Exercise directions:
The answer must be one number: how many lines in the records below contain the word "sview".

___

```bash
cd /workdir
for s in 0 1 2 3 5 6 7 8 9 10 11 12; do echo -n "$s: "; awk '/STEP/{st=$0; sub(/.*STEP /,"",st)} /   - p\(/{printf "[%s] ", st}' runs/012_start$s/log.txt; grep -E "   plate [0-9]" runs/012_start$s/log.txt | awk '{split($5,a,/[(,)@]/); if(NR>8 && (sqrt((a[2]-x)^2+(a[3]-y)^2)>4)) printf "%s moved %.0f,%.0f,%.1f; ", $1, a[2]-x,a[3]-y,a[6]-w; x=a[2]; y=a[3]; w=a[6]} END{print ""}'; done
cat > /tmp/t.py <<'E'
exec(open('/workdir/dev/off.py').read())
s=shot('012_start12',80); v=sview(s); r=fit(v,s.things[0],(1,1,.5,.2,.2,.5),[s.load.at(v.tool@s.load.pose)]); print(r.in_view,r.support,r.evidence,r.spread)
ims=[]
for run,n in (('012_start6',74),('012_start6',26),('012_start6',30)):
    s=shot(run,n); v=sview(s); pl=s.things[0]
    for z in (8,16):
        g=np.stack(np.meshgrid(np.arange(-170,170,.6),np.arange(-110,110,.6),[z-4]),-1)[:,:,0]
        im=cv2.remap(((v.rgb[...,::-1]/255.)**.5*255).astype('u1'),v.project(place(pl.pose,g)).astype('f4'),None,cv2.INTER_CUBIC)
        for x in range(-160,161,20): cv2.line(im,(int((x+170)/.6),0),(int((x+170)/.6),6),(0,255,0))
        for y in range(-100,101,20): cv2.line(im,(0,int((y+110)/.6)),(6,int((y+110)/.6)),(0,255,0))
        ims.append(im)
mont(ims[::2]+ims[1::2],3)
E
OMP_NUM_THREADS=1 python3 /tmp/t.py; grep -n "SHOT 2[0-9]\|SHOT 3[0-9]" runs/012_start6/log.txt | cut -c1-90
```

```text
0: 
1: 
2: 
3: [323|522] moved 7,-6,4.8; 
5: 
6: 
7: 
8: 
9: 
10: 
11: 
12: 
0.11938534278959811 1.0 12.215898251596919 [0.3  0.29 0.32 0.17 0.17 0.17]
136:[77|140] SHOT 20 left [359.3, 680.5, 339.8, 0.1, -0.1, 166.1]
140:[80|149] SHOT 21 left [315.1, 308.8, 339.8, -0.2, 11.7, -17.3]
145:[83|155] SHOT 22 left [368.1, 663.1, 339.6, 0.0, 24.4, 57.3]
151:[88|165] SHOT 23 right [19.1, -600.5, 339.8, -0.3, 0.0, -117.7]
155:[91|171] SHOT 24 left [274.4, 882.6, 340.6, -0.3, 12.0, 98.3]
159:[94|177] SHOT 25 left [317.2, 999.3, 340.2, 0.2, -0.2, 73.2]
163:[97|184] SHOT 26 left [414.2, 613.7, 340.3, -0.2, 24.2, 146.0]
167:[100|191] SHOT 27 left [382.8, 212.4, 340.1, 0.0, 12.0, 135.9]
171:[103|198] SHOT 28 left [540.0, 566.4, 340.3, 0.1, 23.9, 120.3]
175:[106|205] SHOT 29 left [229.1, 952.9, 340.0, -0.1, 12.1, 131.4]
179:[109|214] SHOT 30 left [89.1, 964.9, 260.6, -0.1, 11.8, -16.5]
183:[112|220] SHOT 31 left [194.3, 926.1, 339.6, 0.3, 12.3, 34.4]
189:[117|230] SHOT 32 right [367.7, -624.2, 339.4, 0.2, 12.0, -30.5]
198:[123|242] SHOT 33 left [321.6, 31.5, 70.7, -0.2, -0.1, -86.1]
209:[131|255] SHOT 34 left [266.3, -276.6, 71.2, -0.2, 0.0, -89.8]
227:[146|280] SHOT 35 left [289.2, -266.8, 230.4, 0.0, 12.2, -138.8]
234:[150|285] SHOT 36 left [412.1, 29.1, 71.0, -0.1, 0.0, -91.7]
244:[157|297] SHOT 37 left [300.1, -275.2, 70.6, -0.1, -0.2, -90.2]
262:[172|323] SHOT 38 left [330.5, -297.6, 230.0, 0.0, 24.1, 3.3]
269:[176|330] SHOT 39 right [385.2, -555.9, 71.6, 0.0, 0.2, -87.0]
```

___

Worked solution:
2